Leah Nimitmongkol ’s costume design effectively delineates character: Annie’s dual student-and-server attire, Clara’s influencer-inflected wardrobe, and Lin’s polished exterior all anchor the audience’s understanding of social and cultural contrasts. The choices are precise and communicative, though occasionally their symbolism verges on overstatement. A more nuanced approach could allow for greater ambiguity and interpretive space.

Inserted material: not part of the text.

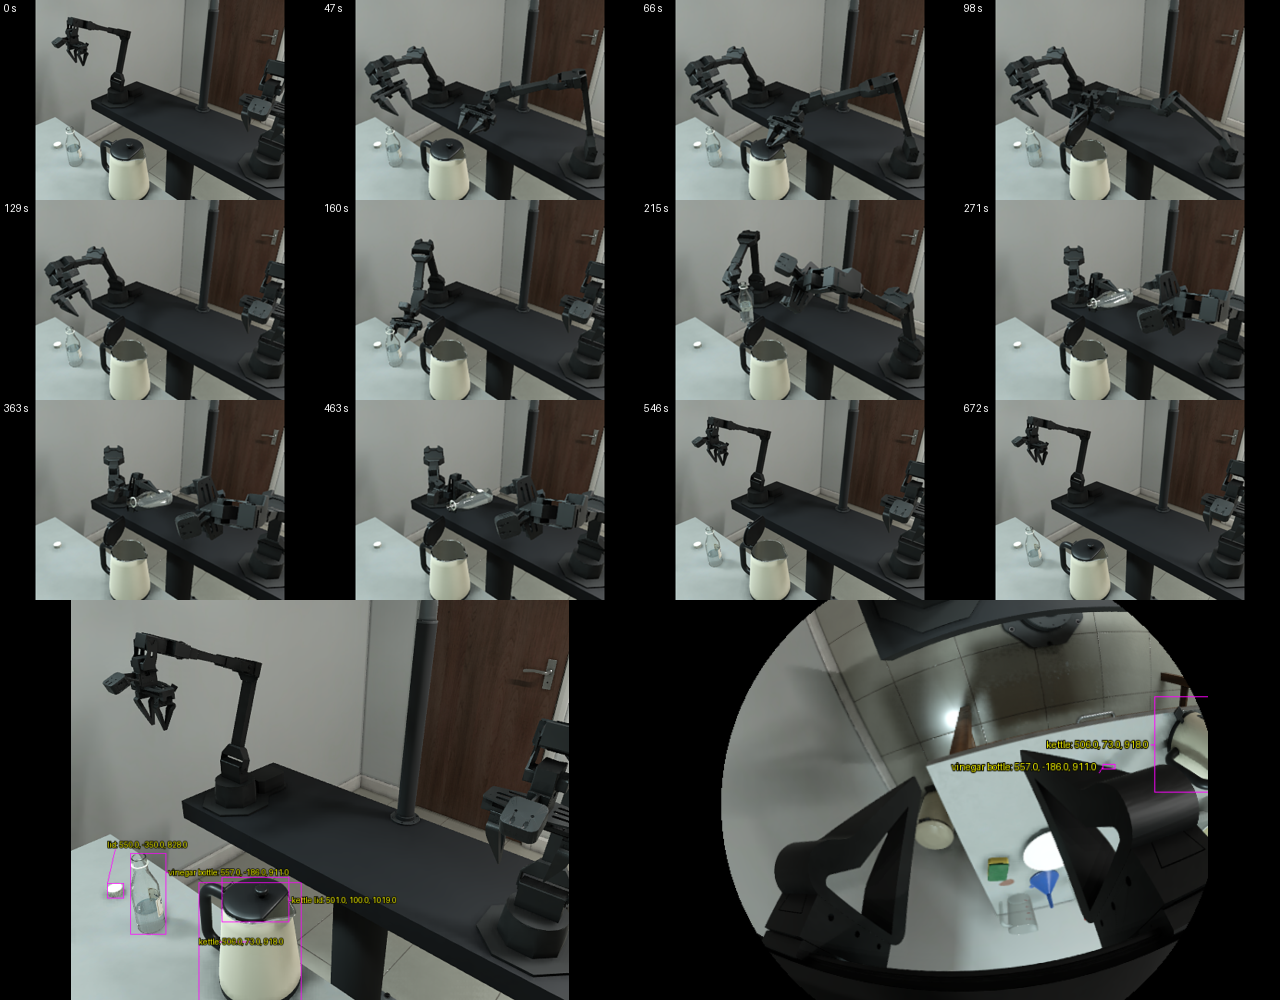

As lead producer, Sijia Li demonstrates strong organisational and managerial ability, ensuring the production’s seamless delivery in London. Her meticulous coordination allowed the creative team to focus on artistic development, while her clear communication with the venue ensured smooth execution. Still, staging such a forward-looking, experimental work in the relatively conventional Bridewell Centre somewhat limited its intended immersive impact. Future iterations might benefit from a more flexible or unconventional space to fully release the work’s sensory and experimental potential

Ultimately, Taste Like Egg Fried Rice is more than a play about food. It is a meditation on identity, migration, and the pressures of becoming. Through its cross-cultural lens, it speaks to the disorientation and resilience of a generation straddling multiple worlds. The audience’s enthusiastic response, balancing laughter, tears, and recognition, demonstrates the work’s ability to capture universal emotions within specific cultural contexts. While certain moments risk reinforcing cultural clichés, the honesty and immediacy of the storytelling ensure that the play resonates powerfully. In its fusion of stage and screen, intimacy and distance, East and West, Taste Like Egg Fried Rice asserts itself as an ambitious and courageous contribution to contemporary theatre—and a significant step in articulating Chinese diasporic narratives on the international stage.

This review was written by Peter Vickers, a theatre critic, writer and director trained at the Royal Academy of Dramatic Art in London. His works have been staged at the Edinburgh and Paris Fringe Festivals, with films selected for the Cannes Film Festival and plays commissioned by BBC Radio 4.